Odd women? PDF Author: Emma Liggins
Publisher: Manchester University Press
ISBN: 1526111640
Category : Literary Criticism
Languages : en
Pages : 288

Get Book

Book Description
This genealogy of the 'odd woman' compares representations of spinsters, lesbians and widows in British women’s fiction and auto/biography from the 1850s to the 1930s. Women outside heterosexual marriage in this period were seen as abnormal, superfluous, incomplete and threatening, yet were also hailed as ‘women of the future’. Before 1850 odd women were marginalised, minor characters in British women’s fiction, yet by the 1930s spinsters, lesbians and widows had become heroines. This book examines how women writers, including Charlotte Brontë, Elisabeth Gaskell, Ella Hepworth Dixon, May Sinclair, E. H. Young, Radclyffe Hall, Winifred Holtby and Virginia Woolf, challenged dominant perceptions of singleness and lesbianism in their novels, stories and autobiographies. Drawing on advice literature, medical texts and feminist polemic, it demonstrates how these narratives responded to contemporary political controversies around the vote, women’s work, sexual inversion and birth control, as well as examining the impact of the First World War.

The Romance of a Shop

The Romance of a Shop PDF Author: Amy Levy
Publisher:
ISBN:
Category : Jewish literature
Languages : en
Pages : 318

Get Book

Book Description


Silent Voices

Silent Voices PDF Author: Brenda Ayres
Publisher: Bloomsbury Publishing USA
ISBN: 0313039313
Category : Literary Criticism
Languages : en
Pages : 267

Get Book

Book Description
Some of the greatest English novels were written during the Victorian era, and many are still widely read and taught today. But many others written during that period have been neglected by scholars and modern readers alike. A number of these novels were written by women and were popular when published. Moreover, they reveal perspectives of 19th-century British culture not present in canonized works and therefore revise our understanding of Victorian life and attitudes. With the increasing interest in revising Victorian history and gender scholarship, especially through the rediscovery of lost texts written by women, this book is a timely and much needed study. The expert contributors to this volume argue the value of novels by such Victorian women writers as Grace Aguilar, Catherine Crowe, Charlotte Elizabeth Tonna, Annie E. Holdsworth, Ella Hepworth Dixon, Flora Annie Steel, Anne Thackeray, Sarah Grand, Marie Corelli, and others. Most of the chapters address numerous works by a particular writer. Each focuses on different social issues as well, though most of them share an interest in gender politics. Topics discussed include a 19th-century Jewish novelist's navigation through Protestant spirituality, the relationship of noncanonical governess novels to class and gender issues, and forgotten works by women crime writers. Other chapters analyze how women writers impelled social reform and subverted patriarchally defined religious issues.

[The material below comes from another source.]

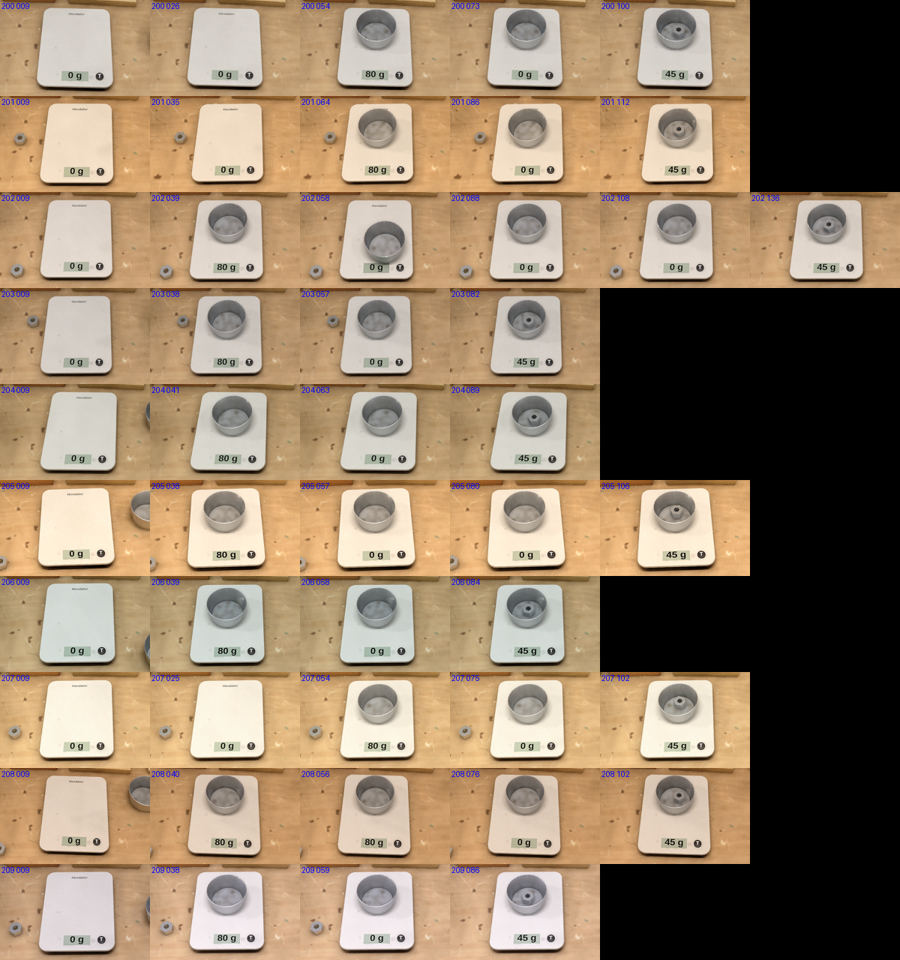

Adolescent Girlhood and Literary Culture at the Fin de Siècle

Adolescent Girlhood and Literary Culture at the Fin de Siècle PDF Author: Beth Rodgers
Publisher: Springer
ISBN: 3319326244
Category : Literary Criticism
Languages : en
Pages : 256

Get Book

Book Description
This book examines the construction of adolescent girlhood across a range of genres in the closing decades of the nineteenth century. It argues that there was a preoccupation with defining, characterising and naming adolescent girlhood at the fin de siècle. These ‘daughters of today’, ‘juvenile spinsters’ and ‘modern girls’, as the press variously termed them, occupying a borderland between childhood and womanhood, were seen to be inextricably connected to late nineteenth-century modernity: they were the products of changes taking place in education and employment and of the challenge to traditional conceptions of femininity presented by the Woman Question. The author argues that the shifting nature of the modern adolescent girl made her a malleable cultural figure, and a meeting point for many of the prevalent debates associated with fin-de-siècle society. By juxtaposing diverse material, from children’s books and girls’ magazines to New Woman novels and psychological studies, the author contextualises adolescent girlhood as a distinct but complex cultural category at the end of the nineteenth century.